To Martha Jefferson Randolph

Philadelphia Mar. 24. 1791.

My dear daughter

The badness of the roads retards the post, so that I have recieved no letter this week from Monticello. I shall hope soon to have one from yourself to know from that that you are perfectly reestablished, that the little Anne is becoming a big one, that you have received Dr. Gregory’s book and are daily profiting from it.—This will hardly reach you in time to put you on the watch for the annular eclipse of the sun which is to happen on Sunday sennight to begin about sun-rise. It will be such a one as is rarely to be seen twice in one life. I have lately recieved a letter from Fulwar Skip-with who is consul for us in Martinique and Guadaloupe. He fixed himself first in the former, but has removed to the latter. Are any of your acquaintances in either of those islands? If they are, I wish you would write to them and recommend him to their acquaintance. He will be a sure medium thro which you may exchange souvenirs with your friends, of a more useful kind than those of the convent.
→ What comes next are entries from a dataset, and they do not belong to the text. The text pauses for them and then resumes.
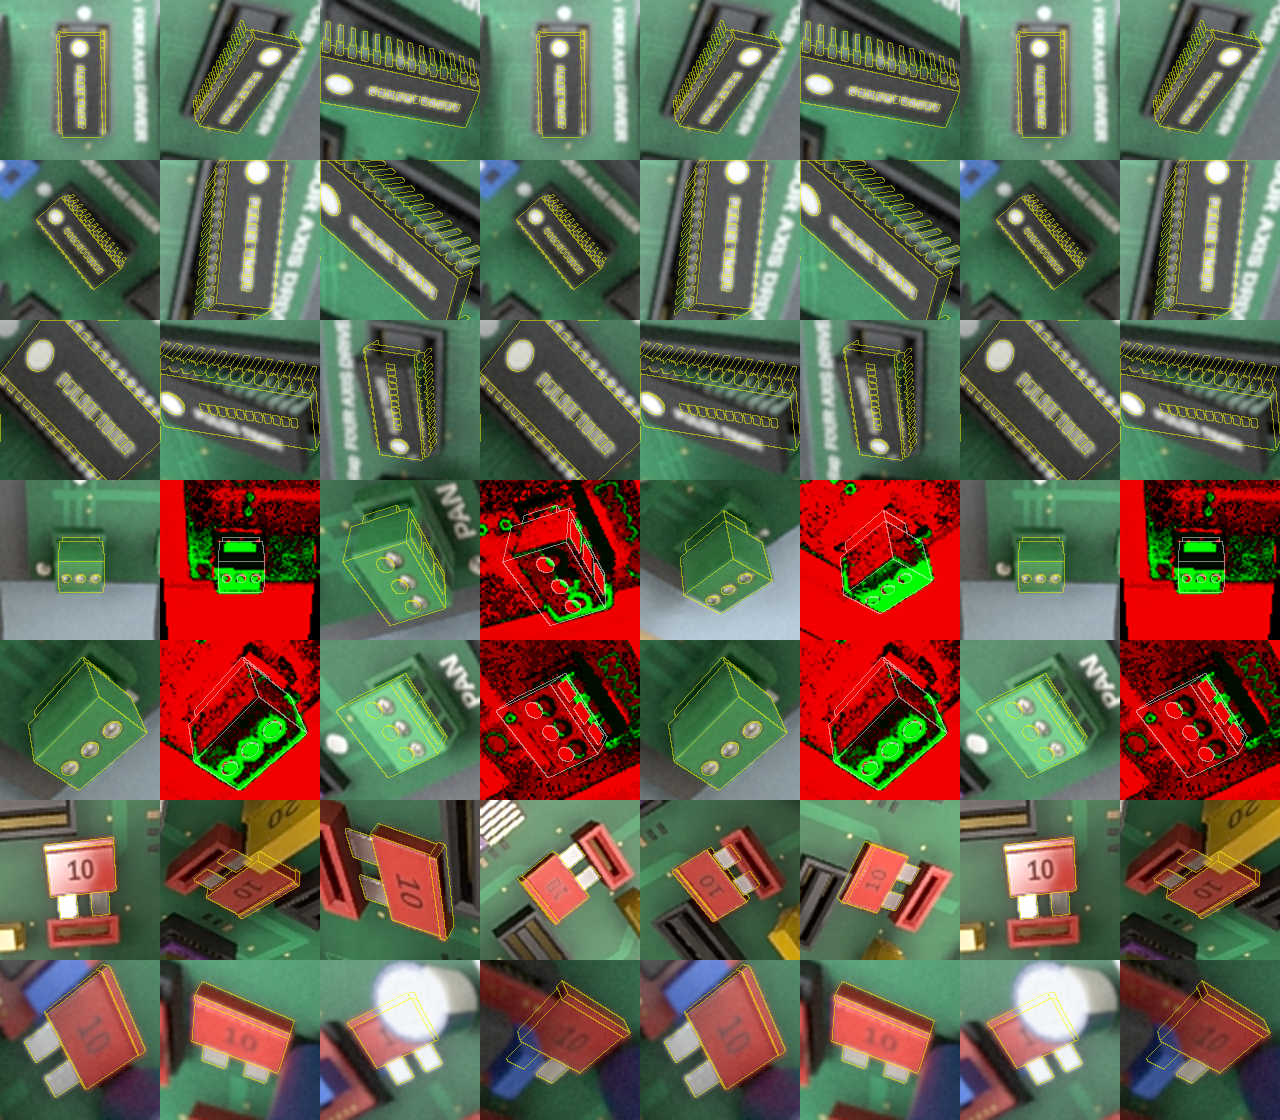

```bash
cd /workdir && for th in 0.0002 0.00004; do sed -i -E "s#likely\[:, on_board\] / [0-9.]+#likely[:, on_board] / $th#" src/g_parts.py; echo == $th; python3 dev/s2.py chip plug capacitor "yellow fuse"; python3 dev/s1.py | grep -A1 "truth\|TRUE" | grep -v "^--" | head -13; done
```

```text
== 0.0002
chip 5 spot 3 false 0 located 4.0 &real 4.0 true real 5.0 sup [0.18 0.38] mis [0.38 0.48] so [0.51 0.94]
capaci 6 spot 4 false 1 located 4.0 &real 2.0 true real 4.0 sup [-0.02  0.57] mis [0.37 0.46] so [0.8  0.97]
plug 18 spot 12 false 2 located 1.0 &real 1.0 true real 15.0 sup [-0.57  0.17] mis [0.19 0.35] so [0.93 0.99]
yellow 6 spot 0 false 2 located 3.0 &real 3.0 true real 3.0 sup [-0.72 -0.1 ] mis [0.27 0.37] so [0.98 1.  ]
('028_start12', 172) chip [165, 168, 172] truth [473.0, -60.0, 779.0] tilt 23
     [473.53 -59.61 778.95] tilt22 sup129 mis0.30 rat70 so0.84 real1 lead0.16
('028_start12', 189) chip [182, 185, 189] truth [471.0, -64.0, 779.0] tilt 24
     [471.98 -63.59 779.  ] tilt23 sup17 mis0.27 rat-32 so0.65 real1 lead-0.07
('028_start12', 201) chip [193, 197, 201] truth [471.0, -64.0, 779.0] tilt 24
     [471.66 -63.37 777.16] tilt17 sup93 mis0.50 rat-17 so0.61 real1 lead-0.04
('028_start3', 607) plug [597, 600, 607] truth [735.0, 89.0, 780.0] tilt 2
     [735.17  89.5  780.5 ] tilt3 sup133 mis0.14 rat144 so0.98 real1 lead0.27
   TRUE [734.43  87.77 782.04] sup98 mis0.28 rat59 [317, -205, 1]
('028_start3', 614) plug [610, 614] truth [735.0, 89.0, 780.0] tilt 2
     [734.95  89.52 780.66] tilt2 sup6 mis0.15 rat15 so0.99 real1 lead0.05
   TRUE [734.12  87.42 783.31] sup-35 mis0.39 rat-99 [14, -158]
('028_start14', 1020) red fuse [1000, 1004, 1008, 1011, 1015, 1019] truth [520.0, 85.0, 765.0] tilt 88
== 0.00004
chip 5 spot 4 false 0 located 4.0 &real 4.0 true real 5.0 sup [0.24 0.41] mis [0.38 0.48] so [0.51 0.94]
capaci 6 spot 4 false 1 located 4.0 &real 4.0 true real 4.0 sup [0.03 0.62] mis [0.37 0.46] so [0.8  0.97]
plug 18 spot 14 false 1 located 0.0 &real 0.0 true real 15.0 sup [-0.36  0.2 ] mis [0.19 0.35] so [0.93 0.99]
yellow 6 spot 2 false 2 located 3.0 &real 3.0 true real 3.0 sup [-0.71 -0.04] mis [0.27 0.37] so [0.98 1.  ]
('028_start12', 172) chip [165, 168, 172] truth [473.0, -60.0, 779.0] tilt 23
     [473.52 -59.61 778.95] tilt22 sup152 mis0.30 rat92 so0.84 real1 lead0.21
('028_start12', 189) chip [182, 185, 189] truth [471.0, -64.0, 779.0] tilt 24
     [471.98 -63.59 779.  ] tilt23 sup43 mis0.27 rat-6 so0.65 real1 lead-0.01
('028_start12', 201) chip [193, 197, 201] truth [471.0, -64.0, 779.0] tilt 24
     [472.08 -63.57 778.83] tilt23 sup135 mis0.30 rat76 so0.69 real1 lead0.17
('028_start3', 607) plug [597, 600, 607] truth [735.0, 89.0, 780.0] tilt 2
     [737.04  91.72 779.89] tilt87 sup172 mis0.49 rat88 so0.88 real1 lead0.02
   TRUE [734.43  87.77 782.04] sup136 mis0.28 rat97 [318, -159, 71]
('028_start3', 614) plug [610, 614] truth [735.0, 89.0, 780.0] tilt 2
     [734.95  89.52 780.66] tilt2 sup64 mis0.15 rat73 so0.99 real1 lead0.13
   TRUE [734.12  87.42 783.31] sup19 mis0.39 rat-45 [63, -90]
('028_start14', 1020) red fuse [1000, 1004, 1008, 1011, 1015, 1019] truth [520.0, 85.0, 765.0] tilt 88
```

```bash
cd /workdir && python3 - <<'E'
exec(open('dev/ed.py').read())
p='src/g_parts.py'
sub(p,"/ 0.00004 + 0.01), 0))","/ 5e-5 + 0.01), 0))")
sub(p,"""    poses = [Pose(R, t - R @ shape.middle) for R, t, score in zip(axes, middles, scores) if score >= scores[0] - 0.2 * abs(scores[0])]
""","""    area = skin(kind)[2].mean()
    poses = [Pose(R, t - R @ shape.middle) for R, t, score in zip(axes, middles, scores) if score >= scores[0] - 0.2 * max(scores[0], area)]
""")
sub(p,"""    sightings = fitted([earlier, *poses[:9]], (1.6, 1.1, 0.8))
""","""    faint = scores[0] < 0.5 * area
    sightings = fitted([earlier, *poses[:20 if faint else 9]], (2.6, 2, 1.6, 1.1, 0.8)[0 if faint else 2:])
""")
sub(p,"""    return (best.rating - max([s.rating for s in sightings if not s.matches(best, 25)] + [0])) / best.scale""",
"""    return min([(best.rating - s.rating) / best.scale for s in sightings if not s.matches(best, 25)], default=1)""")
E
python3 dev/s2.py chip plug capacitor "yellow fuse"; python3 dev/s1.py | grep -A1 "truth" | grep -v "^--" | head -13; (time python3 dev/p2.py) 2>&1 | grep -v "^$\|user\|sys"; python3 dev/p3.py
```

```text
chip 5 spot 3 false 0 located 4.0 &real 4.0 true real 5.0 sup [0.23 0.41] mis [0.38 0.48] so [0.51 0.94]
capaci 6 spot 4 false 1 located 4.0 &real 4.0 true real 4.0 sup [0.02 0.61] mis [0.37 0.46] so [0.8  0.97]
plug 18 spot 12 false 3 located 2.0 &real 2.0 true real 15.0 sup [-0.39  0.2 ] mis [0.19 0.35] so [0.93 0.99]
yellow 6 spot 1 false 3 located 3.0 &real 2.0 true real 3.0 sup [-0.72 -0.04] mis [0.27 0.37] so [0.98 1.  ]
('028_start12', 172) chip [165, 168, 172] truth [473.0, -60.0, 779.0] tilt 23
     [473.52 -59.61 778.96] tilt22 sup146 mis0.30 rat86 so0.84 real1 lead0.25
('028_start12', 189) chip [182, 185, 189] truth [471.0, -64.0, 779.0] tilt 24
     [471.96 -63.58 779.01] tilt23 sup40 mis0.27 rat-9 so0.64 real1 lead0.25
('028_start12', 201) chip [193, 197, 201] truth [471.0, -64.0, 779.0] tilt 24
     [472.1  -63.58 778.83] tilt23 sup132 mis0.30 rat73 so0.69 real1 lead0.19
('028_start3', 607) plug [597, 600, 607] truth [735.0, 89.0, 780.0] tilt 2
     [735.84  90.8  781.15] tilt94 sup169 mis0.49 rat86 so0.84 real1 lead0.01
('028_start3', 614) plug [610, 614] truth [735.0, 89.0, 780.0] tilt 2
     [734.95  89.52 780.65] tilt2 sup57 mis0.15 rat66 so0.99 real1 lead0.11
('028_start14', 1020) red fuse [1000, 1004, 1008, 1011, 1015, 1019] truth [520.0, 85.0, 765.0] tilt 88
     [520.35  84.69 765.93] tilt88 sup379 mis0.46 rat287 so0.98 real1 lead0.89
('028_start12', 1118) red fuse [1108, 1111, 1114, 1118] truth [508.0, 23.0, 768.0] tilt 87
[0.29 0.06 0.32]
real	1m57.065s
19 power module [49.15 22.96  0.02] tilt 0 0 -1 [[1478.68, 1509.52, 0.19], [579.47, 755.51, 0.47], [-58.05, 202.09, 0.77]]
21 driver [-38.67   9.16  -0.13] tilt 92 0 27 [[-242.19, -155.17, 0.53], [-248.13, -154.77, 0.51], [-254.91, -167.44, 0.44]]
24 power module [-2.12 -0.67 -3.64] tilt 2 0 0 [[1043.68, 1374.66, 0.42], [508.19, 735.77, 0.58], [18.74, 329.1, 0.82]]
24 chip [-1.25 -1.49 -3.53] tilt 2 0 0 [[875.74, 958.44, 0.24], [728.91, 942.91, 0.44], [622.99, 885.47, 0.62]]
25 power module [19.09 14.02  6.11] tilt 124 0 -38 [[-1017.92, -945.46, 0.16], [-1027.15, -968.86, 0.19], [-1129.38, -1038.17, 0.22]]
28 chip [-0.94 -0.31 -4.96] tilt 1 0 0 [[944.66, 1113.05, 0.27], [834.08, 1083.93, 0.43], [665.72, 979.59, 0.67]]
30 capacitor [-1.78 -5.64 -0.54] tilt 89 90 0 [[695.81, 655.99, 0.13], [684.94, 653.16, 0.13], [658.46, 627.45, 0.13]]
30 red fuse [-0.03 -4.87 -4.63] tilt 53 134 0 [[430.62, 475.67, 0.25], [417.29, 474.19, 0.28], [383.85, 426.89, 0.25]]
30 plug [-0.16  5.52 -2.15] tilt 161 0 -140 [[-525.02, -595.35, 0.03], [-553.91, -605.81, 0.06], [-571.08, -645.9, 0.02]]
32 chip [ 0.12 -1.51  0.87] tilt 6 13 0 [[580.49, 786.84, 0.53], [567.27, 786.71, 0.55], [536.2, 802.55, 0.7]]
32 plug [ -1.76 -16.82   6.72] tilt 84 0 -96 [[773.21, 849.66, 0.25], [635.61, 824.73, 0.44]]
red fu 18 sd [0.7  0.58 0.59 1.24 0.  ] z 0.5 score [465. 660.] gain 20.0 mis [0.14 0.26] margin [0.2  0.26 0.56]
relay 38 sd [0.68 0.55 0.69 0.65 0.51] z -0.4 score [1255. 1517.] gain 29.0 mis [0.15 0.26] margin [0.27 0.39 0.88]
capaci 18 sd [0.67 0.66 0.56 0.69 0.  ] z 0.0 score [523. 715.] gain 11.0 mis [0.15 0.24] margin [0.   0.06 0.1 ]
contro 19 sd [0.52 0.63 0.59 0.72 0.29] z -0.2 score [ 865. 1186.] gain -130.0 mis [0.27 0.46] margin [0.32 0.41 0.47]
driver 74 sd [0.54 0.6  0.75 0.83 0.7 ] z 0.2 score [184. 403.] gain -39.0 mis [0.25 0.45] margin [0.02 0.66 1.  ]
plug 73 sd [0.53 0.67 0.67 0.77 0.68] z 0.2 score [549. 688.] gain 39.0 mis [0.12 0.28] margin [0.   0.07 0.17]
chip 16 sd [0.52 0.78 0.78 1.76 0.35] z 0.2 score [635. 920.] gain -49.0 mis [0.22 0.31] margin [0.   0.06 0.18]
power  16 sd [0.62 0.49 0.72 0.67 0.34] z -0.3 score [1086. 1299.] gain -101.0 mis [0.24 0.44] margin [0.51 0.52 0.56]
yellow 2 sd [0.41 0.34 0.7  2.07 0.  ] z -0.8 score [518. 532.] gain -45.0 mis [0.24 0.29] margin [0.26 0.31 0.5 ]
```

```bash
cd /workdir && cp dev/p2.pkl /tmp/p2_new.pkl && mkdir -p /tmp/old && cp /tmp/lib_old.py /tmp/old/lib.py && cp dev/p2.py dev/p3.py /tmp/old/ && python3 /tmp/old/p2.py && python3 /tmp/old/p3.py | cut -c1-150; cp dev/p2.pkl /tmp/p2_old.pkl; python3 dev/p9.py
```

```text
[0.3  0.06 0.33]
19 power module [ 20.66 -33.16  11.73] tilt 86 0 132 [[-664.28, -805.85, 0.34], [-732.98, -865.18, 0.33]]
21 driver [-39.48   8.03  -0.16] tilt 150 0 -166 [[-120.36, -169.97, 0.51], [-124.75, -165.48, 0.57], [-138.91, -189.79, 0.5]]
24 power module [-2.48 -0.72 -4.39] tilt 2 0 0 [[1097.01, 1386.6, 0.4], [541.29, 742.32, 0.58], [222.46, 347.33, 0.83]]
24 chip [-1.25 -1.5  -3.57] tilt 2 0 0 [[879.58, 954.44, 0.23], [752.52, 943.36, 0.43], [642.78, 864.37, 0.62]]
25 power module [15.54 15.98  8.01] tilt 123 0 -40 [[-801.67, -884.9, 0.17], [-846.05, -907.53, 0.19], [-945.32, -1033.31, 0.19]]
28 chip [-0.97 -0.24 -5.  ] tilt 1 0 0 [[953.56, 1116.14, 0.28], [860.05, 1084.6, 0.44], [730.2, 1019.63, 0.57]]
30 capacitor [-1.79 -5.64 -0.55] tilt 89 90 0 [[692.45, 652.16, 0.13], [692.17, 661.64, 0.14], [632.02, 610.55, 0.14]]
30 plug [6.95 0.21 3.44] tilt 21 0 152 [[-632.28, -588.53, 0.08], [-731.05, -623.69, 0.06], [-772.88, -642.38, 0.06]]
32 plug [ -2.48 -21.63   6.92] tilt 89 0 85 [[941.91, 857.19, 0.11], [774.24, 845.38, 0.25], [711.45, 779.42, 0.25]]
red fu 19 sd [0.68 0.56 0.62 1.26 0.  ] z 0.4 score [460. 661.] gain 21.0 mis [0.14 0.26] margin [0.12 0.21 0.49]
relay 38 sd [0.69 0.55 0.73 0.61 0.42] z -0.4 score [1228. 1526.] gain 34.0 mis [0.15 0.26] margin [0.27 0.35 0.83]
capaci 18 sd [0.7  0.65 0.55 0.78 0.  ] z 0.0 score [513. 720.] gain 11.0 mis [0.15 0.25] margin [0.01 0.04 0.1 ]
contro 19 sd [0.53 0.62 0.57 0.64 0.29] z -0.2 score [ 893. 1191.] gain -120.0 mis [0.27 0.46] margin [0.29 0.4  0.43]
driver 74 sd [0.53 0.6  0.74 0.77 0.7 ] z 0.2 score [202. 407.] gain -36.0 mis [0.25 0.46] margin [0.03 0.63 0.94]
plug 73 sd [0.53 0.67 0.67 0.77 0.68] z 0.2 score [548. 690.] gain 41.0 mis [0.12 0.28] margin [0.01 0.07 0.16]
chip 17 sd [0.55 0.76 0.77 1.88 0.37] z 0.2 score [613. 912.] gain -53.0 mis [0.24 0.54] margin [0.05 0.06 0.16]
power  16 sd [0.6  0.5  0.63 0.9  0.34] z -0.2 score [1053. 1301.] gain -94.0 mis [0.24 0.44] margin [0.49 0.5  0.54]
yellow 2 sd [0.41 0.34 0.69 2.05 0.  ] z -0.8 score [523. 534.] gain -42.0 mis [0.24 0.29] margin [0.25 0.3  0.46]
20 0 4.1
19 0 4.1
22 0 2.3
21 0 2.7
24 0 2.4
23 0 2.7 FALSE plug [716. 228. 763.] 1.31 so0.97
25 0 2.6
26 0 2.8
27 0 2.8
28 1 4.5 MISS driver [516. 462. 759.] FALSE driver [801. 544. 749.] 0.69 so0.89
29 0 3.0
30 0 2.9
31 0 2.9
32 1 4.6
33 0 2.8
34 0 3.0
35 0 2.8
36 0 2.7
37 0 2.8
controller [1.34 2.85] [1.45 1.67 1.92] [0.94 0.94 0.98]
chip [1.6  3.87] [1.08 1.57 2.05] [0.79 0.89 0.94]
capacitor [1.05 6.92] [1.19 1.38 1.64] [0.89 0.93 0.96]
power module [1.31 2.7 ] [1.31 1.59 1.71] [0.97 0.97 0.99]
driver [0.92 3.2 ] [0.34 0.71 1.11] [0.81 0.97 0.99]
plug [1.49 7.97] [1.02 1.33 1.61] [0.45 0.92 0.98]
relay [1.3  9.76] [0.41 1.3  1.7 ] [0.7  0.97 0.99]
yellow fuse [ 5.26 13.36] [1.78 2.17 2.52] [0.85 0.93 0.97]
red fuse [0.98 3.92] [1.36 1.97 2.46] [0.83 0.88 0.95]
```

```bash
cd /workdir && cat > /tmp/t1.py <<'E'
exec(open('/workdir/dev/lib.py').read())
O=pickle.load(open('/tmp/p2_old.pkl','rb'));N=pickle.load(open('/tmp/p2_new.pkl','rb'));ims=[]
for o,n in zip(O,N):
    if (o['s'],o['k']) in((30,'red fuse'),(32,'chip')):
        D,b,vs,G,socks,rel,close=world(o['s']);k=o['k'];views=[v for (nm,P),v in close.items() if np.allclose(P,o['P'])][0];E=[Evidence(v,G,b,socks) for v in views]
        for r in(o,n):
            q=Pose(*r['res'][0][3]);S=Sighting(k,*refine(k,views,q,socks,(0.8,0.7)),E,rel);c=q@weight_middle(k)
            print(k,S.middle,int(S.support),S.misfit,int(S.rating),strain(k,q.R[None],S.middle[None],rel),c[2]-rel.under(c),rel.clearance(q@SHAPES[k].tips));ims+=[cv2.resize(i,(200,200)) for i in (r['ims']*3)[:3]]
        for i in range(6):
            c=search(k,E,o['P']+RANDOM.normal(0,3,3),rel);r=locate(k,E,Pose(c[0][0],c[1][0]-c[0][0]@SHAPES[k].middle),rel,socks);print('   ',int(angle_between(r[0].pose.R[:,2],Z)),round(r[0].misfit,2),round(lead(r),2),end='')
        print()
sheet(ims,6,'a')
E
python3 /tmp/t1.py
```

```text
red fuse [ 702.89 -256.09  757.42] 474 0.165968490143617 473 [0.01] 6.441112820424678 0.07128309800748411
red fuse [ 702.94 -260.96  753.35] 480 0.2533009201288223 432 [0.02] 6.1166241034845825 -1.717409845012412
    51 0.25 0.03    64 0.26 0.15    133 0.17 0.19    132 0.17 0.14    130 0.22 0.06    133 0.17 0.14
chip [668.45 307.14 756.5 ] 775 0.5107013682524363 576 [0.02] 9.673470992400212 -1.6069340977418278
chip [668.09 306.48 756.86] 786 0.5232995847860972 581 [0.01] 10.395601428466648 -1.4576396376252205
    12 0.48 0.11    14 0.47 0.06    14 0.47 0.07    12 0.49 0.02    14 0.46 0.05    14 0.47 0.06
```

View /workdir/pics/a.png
He sent me half a dozen pots of very fine sweet-meats. Apples and cyder are the greatest presents which can be sent to those islands. I can make those presents for you whenever you chuse to write a letter to accompany them, only observing the season for apples. They had better deliver their letters for you to F. Skipwith. Things are going on well in France, the revolution being past all danger. The national assembly being to separate soon, that event will seal the whole with security. Their islands, but most particularly St. Domingue and Martinique are involved in a horrid civil war. Nothing can be more distressing than the situation of the inhabitants, as their slaves have been called into action, and are a terrible engine, absolutely ungovernable. It is worst in Martinique, which was the reason Mr. Skipwith left it. An army and fleet from France are expected every hour to quell the disorders.—I suppose you are busily engaged in your garden. I expect full details from you on that subject, as well as from Poll, that I may judge what sort of a gardener you make. Present me affectionately to all around you and be assured of the tender & unalterable love of Your’s,

Th: Jefferson

RC (NNP). PrC (CSmH).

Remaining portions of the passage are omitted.